De Michel Tremblay, mise en scène de Victor Scheffer, avec Sandy Duret, Gaelle Swann, Matthieu Meunier, Emmanuel Dell’Erba, Kody, Xavier Elsen, Céline Chappuis, Hélène de Bruxelles et Karen de Paduwa
Du 3 au 25 mai 2015 à 20h30 au Théâtre de la Toison d’Or
Il était une fois, au fond des grands bosquets lointains de nos souvenirs et dans les magnifiques châteaux de notre enfance, un petit chaperon rouge qui avait peur du grand loup, une Belle au bois dormant ensommeillée dans l’attente de son prince charmant, une Cendrillon qui balayait en rêvant d’une meilleure vie… Il était une fois, deux fois et mille fois, toutes ces balivernes, autant de fois qu’on nous a raconté des histoires auxquelles on s’est accroché avant de tomber dans la déception de la réalité.
Les Héros de mon enfance vient mettre fin à la suradéquation de ces histoires. La pièce ne casse pas seulement les stéréotypes des contes de fées mais les transforme en révélant les couches internes les plus profondes des personnages. La méchante sorcière qui a déjà couché avec le grand méchant loup est en un homme barbu en talons à la voix grave qui semble sortir d’un Rocky Horror Picture Show. Le prince charmant préfère se taper le grand méchant loup que d’embrasser la Belle au bois dormant. Cette dernière semble avoir avalé, en plus de quelques substances non conseillées pour enfants, le dictionnaire du français soutenu. Le Petit Poucet dépose sa trompe dans la corolle du Petit Chaperon Rouge et le monde des deux enfants se trouve à jamais transformé.
Comme le fait Bruno Bettelheim dans son ouvrage « Psychanalyse des contes de fées » auquel la pièce semble faire un clin d’œil, Tremblay et Scheffer transforment les bijoux de l’enfance en sexe, viol, violence, pédophilie, toxicomanie, travestissement, égocentrisme… Aujourd’hui plus que toujours, ne faut-il pas éduquer ses enfants dans la réalité d’un monde imparfait plutôt que de les laisser baigner dans l’ignorance et la perfection des contes de fées ?
La mise en scène de Scheffer donne au texte de Tremblay toute sa puissance et lui rajoute une dimension moderne qui va de pair avec notre monde d’aujourd’hui.
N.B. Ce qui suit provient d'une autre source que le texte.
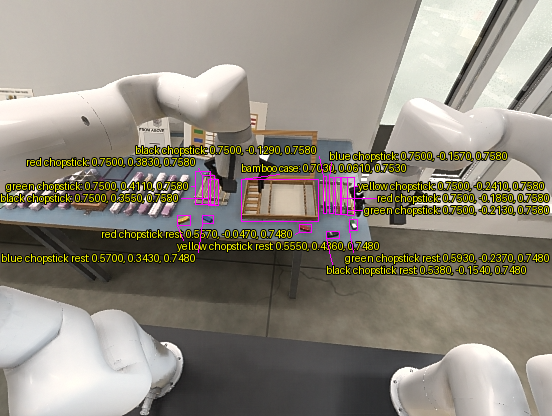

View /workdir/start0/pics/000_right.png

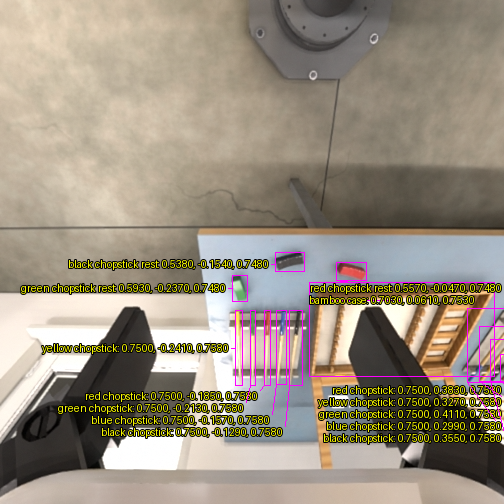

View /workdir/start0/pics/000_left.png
Si le physique d’un acteur effectue la moitié de son travail en le rapprochant de l’apparence d’un type de personnages, le caste de la pièce va plus loin avec des performances bien hallucinantes. Les acteurs vous transportent – en employant chansons, danses, performances et comédie – dans un monde féérique, et non pas celui auquel vous vous attendez.
S’il s’avère difficile d’employer les codes du théâtre enfantin tout en les détournant pour un public plus âgé, Les Héros de mon enfance parvient à employer la parfaite adéquation entre le genre et l’anti-genre.